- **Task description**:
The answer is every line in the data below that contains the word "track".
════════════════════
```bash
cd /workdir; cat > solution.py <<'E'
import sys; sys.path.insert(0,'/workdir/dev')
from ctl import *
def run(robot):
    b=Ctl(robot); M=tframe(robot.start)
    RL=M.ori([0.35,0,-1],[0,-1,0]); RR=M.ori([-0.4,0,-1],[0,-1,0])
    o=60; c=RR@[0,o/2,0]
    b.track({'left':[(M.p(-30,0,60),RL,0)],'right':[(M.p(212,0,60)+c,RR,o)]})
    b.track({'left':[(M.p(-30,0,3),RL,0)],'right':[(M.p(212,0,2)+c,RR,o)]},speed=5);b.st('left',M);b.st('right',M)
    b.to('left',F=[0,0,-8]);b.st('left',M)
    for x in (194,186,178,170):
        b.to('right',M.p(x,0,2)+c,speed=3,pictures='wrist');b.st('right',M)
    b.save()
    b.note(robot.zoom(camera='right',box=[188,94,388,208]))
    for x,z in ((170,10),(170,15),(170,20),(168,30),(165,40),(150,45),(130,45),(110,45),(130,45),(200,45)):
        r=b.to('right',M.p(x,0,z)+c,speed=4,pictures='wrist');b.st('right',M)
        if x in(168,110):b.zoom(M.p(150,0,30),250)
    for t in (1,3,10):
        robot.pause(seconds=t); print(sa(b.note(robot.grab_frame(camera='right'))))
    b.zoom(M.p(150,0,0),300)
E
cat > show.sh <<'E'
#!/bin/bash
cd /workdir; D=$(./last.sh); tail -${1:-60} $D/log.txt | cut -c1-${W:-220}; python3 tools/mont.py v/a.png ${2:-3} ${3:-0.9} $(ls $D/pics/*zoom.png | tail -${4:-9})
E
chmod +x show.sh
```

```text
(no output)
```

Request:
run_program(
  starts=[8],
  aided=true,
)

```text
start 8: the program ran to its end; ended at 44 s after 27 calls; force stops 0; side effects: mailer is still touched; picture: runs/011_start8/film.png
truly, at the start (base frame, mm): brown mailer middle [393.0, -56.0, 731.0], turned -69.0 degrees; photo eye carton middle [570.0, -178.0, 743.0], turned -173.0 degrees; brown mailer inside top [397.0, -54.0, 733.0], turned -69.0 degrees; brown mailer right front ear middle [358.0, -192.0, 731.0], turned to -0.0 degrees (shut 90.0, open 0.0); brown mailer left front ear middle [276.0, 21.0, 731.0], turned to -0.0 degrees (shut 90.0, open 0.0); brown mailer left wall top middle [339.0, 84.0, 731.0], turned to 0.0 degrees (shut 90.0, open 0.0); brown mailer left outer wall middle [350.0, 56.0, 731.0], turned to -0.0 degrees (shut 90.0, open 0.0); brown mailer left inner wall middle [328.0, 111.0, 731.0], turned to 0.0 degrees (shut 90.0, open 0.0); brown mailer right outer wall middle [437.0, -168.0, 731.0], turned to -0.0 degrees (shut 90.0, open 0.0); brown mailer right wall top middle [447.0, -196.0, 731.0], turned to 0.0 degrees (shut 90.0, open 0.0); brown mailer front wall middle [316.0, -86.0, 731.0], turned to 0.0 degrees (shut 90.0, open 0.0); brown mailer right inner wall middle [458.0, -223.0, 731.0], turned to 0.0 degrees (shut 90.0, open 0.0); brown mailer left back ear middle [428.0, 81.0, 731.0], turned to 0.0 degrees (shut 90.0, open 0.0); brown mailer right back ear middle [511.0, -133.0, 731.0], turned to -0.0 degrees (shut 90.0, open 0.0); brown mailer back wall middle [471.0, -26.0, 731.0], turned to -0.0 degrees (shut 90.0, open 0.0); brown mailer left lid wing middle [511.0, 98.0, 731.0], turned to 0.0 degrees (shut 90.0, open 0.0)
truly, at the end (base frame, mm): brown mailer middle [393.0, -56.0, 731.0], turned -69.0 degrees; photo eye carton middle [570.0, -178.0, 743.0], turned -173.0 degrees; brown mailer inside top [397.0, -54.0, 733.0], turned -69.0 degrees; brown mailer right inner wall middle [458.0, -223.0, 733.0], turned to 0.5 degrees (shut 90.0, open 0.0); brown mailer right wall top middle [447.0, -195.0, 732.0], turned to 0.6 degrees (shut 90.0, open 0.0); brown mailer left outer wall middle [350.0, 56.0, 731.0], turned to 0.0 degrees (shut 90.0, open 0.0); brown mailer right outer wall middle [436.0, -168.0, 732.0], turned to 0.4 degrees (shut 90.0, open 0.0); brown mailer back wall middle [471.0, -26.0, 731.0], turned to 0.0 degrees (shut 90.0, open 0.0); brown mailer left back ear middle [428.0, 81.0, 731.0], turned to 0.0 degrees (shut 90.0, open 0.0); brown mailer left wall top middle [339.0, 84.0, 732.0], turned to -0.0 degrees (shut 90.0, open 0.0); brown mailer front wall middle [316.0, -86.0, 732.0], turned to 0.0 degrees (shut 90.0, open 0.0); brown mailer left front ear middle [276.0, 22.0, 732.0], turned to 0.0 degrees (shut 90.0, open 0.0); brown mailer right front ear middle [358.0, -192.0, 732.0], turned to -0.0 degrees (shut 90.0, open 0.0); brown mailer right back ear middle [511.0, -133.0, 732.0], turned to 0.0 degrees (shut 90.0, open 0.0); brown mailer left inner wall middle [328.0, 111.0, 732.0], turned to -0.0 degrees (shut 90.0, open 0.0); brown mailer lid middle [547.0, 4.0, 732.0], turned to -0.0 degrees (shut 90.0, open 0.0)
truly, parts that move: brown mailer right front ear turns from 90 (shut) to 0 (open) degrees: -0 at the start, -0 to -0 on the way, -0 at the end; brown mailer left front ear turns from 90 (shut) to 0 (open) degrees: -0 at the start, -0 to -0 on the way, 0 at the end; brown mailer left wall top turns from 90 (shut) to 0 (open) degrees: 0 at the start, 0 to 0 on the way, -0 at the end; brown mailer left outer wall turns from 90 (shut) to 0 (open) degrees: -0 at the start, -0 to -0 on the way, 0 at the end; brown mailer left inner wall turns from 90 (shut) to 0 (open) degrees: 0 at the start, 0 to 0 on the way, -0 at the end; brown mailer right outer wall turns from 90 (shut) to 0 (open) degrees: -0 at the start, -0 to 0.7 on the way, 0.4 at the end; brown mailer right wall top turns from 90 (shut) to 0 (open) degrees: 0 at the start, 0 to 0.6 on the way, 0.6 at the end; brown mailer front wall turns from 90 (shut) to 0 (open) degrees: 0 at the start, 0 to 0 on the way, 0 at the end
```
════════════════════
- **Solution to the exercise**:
    b.track({'left':[(M.p(-30,0,60),RL,0)],'right':[(M.p(212,0,60)+c,RR,o)]})
    b.track({'left':[(M.p(-30,0,3),RL,0)],'right':[(M.p(212,0,2)+c,RR,o)]},speed=5);b.st('left',M);b.st('right',M)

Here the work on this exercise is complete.